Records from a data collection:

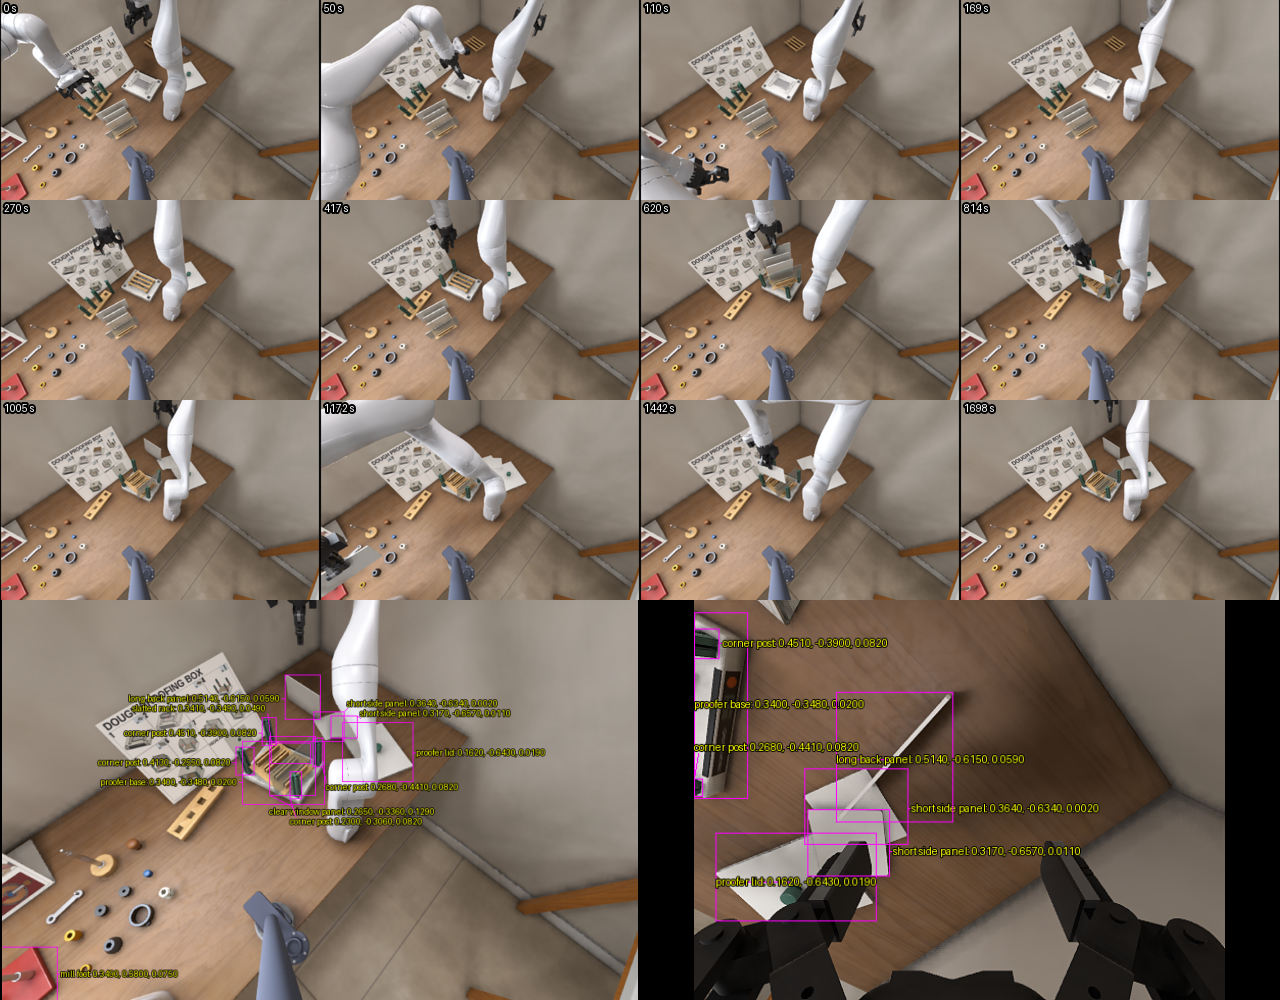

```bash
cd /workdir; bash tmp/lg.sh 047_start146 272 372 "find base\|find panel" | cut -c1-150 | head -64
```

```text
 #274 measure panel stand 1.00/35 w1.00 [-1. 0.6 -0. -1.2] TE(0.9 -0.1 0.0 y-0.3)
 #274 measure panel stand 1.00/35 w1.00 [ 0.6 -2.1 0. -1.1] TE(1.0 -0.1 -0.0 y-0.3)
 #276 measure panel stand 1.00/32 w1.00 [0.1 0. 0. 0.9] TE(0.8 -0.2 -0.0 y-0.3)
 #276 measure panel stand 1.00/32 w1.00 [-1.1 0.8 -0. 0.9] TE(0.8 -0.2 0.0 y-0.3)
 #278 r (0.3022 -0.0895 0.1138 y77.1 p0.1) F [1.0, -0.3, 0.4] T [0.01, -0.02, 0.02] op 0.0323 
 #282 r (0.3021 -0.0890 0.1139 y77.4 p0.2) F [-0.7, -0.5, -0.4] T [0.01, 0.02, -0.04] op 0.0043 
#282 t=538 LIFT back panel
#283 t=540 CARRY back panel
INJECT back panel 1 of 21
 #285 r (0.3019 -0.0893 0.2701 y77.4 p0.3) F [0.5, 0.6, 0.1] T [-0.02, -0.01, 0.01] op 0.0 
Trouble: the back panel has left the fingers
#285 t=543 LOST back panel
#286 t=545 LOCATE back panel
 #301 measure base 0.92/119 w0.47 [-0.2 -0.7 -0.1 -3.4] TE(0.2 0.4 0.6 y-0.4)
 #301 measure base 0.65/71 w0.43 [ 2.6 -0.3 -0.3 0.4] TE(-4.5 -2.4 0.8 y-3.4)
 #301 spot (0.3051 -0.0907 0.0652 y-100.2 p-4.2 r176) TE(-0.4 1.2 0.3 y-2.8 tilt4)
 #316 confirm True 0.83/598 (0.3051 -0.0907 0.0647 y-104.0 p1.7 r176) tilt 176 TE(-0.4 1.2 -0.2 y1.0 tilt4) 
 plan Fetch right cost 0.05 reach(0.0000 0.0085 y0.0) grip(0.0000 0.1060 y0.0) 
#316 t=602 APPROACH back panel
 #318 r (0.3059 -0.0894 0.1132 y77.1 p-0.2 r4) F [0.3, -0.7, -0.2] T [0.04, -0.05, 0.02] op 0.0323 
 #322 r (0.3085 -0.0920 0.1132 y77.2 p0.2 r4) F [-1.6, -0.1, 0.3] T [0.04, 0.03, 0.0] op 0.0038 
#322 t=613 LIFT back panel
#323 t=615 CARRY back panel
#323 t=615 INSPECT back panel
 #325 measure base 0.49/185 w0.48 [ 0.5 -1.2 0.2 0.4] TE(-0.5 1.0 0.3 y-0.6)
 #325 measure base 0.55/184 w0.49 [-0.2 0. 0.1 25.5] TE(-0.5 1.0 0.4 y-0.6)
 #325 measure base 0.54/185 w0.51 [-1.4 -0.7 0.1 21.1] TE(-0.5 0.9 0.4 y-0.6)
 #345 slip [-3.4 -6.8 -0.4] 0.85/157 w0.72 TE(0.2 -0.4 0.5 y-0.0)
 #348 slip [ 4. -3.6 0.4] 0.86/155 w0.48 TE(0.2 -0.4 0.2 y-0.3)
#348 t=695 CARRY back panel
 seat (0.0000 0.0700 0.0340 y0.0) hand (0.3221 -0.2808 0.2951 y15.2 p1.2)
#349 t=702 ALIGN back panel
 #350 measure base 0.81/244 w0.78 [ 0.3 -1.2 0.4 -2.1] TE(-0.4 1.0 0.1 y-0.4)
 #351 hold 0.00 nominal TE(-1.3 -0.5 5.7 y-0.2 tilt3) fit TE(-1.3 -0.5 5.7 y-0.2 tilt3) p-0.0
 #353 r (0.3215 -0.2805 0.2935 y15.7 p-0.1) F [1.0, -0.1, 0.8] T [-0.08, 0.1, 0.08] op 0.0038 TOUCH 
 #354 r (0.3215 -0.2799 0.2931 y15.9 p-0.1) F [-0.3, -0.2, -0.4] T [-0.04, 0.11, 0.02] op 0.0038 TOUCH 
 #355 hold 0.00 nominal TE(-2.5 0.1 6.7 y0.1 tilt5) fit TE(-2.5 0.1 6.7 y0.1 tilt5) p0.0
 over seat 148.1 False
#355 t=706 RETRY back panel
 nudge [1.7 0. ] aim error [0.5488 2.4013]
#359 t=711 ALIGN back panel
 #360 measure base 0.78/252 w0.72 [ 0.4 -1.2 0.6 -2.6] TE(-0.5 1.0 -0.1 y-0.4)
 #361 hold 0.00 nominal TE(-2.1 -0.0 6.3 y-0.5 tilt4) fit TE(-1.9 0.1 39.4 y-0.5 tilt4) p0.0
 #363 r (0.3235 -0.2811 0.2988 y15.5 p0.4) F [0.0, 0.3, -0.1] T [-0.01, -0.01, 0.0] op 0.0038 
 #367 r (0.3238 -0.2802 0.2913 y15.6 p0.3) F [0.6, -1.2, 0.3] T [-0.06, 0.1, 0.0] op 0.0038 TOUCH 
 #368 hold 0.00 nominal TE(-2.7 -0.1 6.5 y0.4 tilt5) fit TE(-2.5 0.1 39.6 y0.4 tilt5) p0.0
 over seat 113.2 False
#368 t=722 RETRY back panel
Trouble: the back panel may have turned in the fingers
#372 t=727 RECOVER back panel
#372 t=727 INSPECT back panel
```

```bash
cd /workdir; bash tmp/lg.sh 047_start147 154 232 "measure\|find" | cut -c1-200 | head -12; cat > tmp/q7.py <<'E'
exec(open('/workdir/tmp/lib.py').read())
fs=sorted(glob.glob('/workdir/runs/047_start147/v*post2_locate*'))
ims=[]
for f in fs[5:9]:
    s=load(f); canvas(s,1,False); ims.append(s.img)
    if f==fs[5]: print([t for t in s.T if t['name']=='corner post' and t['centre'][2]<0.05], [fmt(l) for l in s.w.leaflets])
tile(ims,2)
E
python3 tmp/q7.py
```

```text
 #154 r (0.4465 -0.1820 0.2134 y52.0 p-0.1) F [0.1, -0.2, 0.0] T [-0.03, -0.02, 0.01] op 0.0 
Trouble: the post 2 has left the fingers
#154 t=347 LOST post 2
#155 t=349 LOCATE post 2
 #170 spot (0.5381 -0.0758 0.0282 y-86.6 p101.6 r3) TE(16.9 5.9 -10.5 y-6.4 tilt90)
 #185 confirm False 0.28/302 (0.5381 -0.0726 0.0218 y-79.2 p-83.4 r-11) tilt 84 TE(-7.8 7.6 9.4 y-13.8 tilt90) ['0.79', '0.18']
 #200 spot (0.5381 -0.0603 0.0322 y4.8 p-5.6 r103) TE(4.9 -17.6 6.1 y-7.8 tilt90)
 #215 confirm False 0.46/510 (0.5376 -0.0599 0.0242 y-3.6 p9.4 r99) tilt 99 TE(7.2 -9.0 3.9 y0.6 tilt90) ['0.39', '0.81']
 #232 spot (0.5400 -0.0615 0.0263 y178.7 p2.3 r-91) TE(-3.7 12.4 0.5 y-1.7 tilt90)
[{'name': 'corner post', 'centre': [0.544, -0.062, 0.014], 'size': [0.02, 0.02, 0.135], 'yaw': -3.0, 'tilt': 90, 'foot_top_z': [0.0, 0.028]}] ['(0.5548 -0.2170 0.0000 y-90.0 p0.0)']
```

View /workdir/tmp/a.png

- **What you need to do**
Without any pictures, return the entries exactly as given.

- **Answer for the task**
```bash
cd /workdir; bash tmp/lg.sh 047_start146 272 372 "find base\|find panel" | cut -c1-150 | head -64
```

```text
 #274 measure panel stand 1.00/35 w1.00 [-1. 0.6 -0. -1.2] TE(0.9 -0.1 0.0 y-0.3)
 #274 measure panel stand 1.00/35 w1.00 [ 0.6 -2.1 0. -1.1] TE(1.0 -0.1 -0.0 y-0.3)
 #276 measure panel stand 1.00/32 w1.00 [0.1 0. 0. 0.9] TE(0.8 -0.2 -0.0 y-0.3)
 #276 measure panel stand 1.00/32 w1.00 [-1.1 0.8 -0. 0.9] TE(0.8 -0.2 0.0 y-0.3)
 #278 r (0.3022 -0.0895 0.1138 y77.1 p0.1) F [1.0, -0.3, 0.4] T [0.01, -0.02, 0.02] op 0.0323 
 #282 r (0.3021 -0.0890 0.1139 y77.4 p0.2) F [-0.7, -0.5, -0.4] T [0.01, 0.02, -0.04] op 0.0043 
#282 t=538 LIFT back panel
#283 t=540 CARRY back panel
INJECT back panel 1 of 21
 #285 r (0.3019 -0.0893 0.2701 y77.4 p0.3) F [0.5, 0.6, 0.1] T [-0.02, -0.01, 0.01] op 0.0 
Trouble: the back panel has left the fingers
#285 t=543 LOST back panel
#286 t=545 LOCATE back panel
 #301 measure base 0.92/119 w0.47 [-0.2 -0.7 -0.1 -3.4] TE(0.2 0.4 0.6 y-0.4)
 #301 measure base 0.65/71 w0.43 [ 2.6 -0.3 -0.3 0.4] TE(-4.5 -2.4 0.8 y-3.4)
 #301 spot (0.3051 -0.0907 0.0652 y-100.2 p-4.2 r176) TE(-0.4 1.2 0.3 y-2.8 tilt4)
 #316 confirm True 0.83/598 (0.3051 -0.0907 0.0647 y-104.0 p1.7 r176) tilt 176 TE(-0.4 1.2 -0.2 y1.0 tilt4) 
 plan Fetch right cost 0.05 reach(0.0000 0.0085 y0.0) grip(0.0000 0.1060 y0.0) 
#316 t=602 APPROACH back panel
 #318 r (0.3059 -0.0894 0.1132 y77.1 p-0.2 r4) F [0.3, -0.7, -0.2] T [0.04, -0.05, 0.02] op 0.0323 
 #322 r (0.3085 -0.0920 0.1132 y77.2 p0.2 r4) F [-1.6, -0.1, 0.3] T [0.04, 0.03, 0.0] op 0.0038 
#322 t=613 LIFT back panel
#323 t=615 CARRY back panel
#323 t=615 INSPECT back panel
 #325 measure base 0.49/185 w0.48 [ 0.5 -1.2 0.2 0.4] TE(-0.5 1.0 0.3 y-0.6)
 #325 measure base 0.55/184 w0.49 [-0.2 0. 0.1 25.5] TE(-0.5 1.0 0.4 y-0.6)
 #325 measure base 0.54/185 w0.51 [-1.4 -0.7 0.1 21.1] TE(-0.5 0.9 0.4 y-0.6)
 #345 slip [-3.4 -6.8 -0.4] 0.85/157 w0.72 TE(0.2 -0.4 0.5 y-0.0)
 #348 slip [ 4. -3.6 0.4] 0.86/155 w0.48 TE(0.2 -0.4 0.2 y-0.3)
#348 t=695 CARRY back panel
 seat (0.0000 0.0700 0.0340 y0.0) hand (0.3221 -0.2808 0.2951 y15.2 p1.2)
#349 t=702 ALIGN back panel
 #350 measure base 0.81/244 w0.78 [ 0.3 -1.2 0.4 -2.1] TE(-0.4 1.0 0.1 y-0.4)
 #351 hold 0.00 nominal TE(-1.3 -0.5 5.7 y-0.2 tilt3) fit TE(-1.3 -0.5 5.7 y-0.2 tilt3) p-0.0
 #353 r (0.3215 -0.2805 0.2935 y15.7 p-0.1) F [1.0, -0.1, 0.8] T [-0.08, 0.1, 0.08] op 0.0038 TOUCH 
 #354 r (0.3215 -0.2799 0.2931 y15.9 p-0.1) F [-0.3, -0.2, -0.4] T [-0.04, 0.11, 0.02] op 0.0038 TOUCH 
 #355 hold 0.00 nominal TE(-2.5 0.1 6.7 y0.1 tilt5) fit TE(-2.5 0.1 6.7 y0.1 tilt5) p0.0
 over seat 148.1 False
#355 t=706 RETRY back panel
 nudge [1.7 0. ] aim error [0.5488 2.4013]
#359 t=711 ALIGN back panel
 #360 measure base 0.78/252 w0.72 [ 0.4 -1.2 0.6 -2.6] TE(-0.5 1.0 -0.1 y-0.4)
 #361 hold 0.00 nominal TE(-2.1 -0.0 6.3 y-0.5 tilt4) fit TE(-1.9 0.1 39.4 y-0.5 tilt4) p0.0
 #363 r (0.3235 -0.2811 0.2988 y15.5 p0.4) F [0.0, 0.3, -0.1] T [-0.01, -0.01, 0.0] op 0.0038 
 #367 r (0.3238 -0.2802 0.2913 y15.6 p0.3) F [0.6, -1.2, 0.3] T [-0.06, 0.1, 0.0] op 0.0038 TOUCH 
 #368 hold 0.00 nominal TE(-2.7 -0.1 6.5 y0.4 tilt5) fit TE(-2.5 0.1 39.6 y0.4 tilt5) p0.0
 over seat 113.2 False
#368 t=722 RETRY back panel
Trouble: the back panel may have turned in the fingers
#372 t=727 RECOVER back panel
#372 t=727 INSPECT back panel
```

```bash
cd /workdir; bash tmp/lg.sh 047_start147 154 232 "measure\|find" | cut -c1-200 | head -12; cat > tmp/q7.py <<'E'
exec(open('/workdir/tmp/lib.py').read())
fs=sorted(glob.glob('/workdir/runs/047_start147/v*post2_locate*'))
ims=[]
for f in fs[5:9]:
    s=load(f); canvas(s,1,False); ims.append(s.img)
    if f==fs[5]: print([t for t in s.T if t['name']=='corner post' and t['centre'][2]<0.05], [fmt(l) for l in s.w.leaflets])
tile(ims,2)
E
python3 tmp/q7.py
```

```text
 #154 r (0.4465 -0.1820 0.2134 y52.0 p-0.1) F [0.1, -0.2, 0.0] T [-0.03, -0.02, 0.01] op 0.0 
Trouble: the post 2 has left the fingers
#154 t=347 LOST post 2
#155 t=349 LOCATE post 2
 #170 spot (0.5381 -0.0758 0.0282 y-86.6 p101.6 r3) TE(16.9 5.9 -10.5 y-6.4 tilt90)
 #185 confirm False 0.28/302 (0.5381 -0.0726 0.0218 y-79.2 p-83.4 r-11) tilt 84 TE(-7.8 7.6 9.4 y-13.8 tilt90) ['0.79', '0.18']
 #200 spot (0.5381 -0.0603 0.0322 y4.8 p-5.6 r103) TE(4.9 -17.6 6.1 y-7.8 tilt90)
 #215 confirm False 0.46/510 (0.5376 -0.0599 0.0242 y-3.6 p9.4 r99) tilt 99 TE(7.2 -9.0 3.9 y0.6 tilt90) ['0.39', '0.81']
 #232 spot (0.5400 -0.0615 0.0263 y178.7 p2.3 r-91) TE(-3.7 12.4 0.5 y-1.7 tilt90)
[{'name': 'corner post', 'centre': [0.544, -0.062, 0.014], 'size': [0.02, 0.02, 0.135], 'yaw': -3.0, 'tilt': 90, 'foot_top_z': [0.0, 0.028]}] ['(0.5548 -0.2170 0.0000 y-90.0 p0.0)']
```

View /workdir/tmp/a.png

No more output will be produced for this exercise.